FC Bayern München: Anfang des Jahres verlor Rouven Sattelmaier seinen Platz im Tor der kleinen Bayern. Vertreter Maximilian Riedmüller "nutzte" eine Verletzung der etatmäßigen Nummer eins und überzeugte den damaligen Trainer Hermann Gerland mit starken Leistungen in der 3. Liga. Gerland beförderte Riedmüller zur Nummer eins, Gerlands Nachfolger Andries Jonker hielt an Riedmüller fest. In den ersten acht Spielen kassierte der FC Bayern II in der Regionalliga 18 Tore, gegen den KSC II und FSV Frankfurt II jeweils fünf. Am 9. Spieltag stand nicht mehr Riedmüller, sondern Sattelmaier im Tor. Diesmal war's andersrum: Riedmüller verletzte sich, Sattelmaier - quasi nun die Nummer drei der Profis - nutzte seine Chance. Beim 1:0 in Hoffenheim rettete er den zweiten Saisonsieg über die Zeit. Auf der Bank saß der 19-jährige Daniel Müller. Neuer Konkurrenzkampf im Bayern-Tor? Jedenfalls lobte Jonker Sattelmaiers "ruhige, souveräne Spielweise". Weitere Lichtblicke für die kleinen Bayern: ein klasse Tor von Takashi Usami im Anschluss an ein "schönes Dribbling" (Jonker) und eine ansprechende Leistung von Neuzugang Dale Jennings.

Hannover 96: Im letzten Jahr war Didier "Dieter" Ya Konan noch der Alpharüde in Mirko Slomkas Wunderrudel, in dieser Saison aber will es beim Ivorer nicht so richtig funktionieren.
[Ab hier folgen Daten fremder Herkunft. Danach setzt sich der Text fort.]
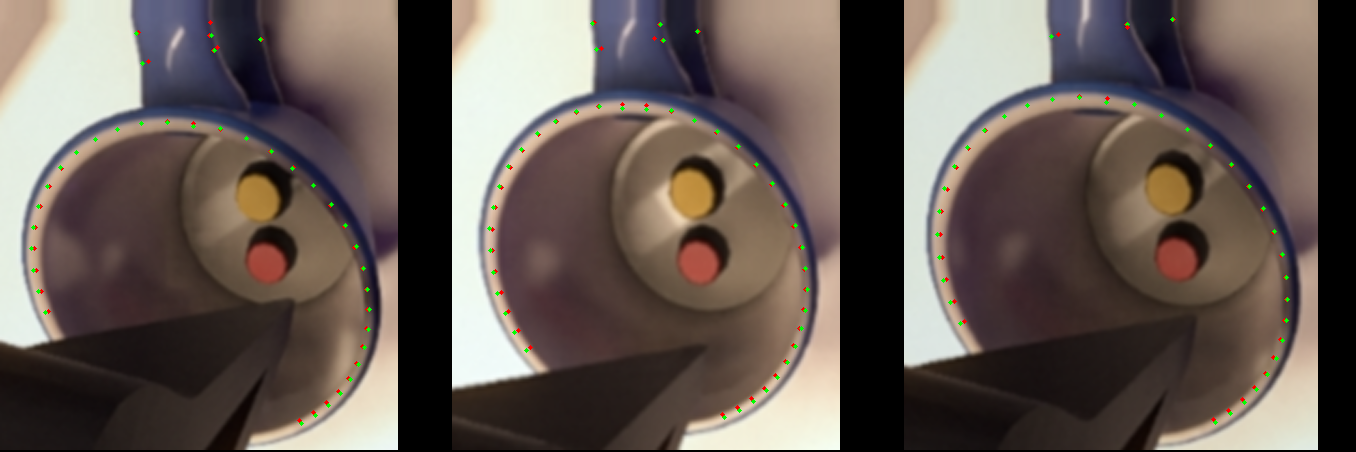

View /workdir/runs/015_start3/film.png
Erst lange verletzt, dann angeblich ein bisschen zu dick und schließlich nur noch Stürmer Nummer drei hinter den formstarken Moa Abdelloue und Jan Schlaudraff. Mit seinem sehenswerten Siegtreffer gegen Dortmund schien dann der Knoten endlich geplatzt zu sein.

Allerdings: Im folgenden Spiel gegen Augsburg blieb er blass, drei Tage später zog er sich erneut eine Adduktoren-Verletzung zu, fehlte in der Europa League und landete am letzten Spieltag gegen Bremen wieder auf der Bank. Doch Ya Konan ist nicht der Typ, der deshalb hyperventilieren würde. Er vertraut auf Gott, seine Qualitäten und auf seine Einstellung: "Wenn deine Einstellung und dein Auftreten nicht stimmen, werden dich die Fans nicht akzeptieren. Man muss für sein Team kämpfen und eine gute Mentalität haben, dann geht es dir als Profi auch gut."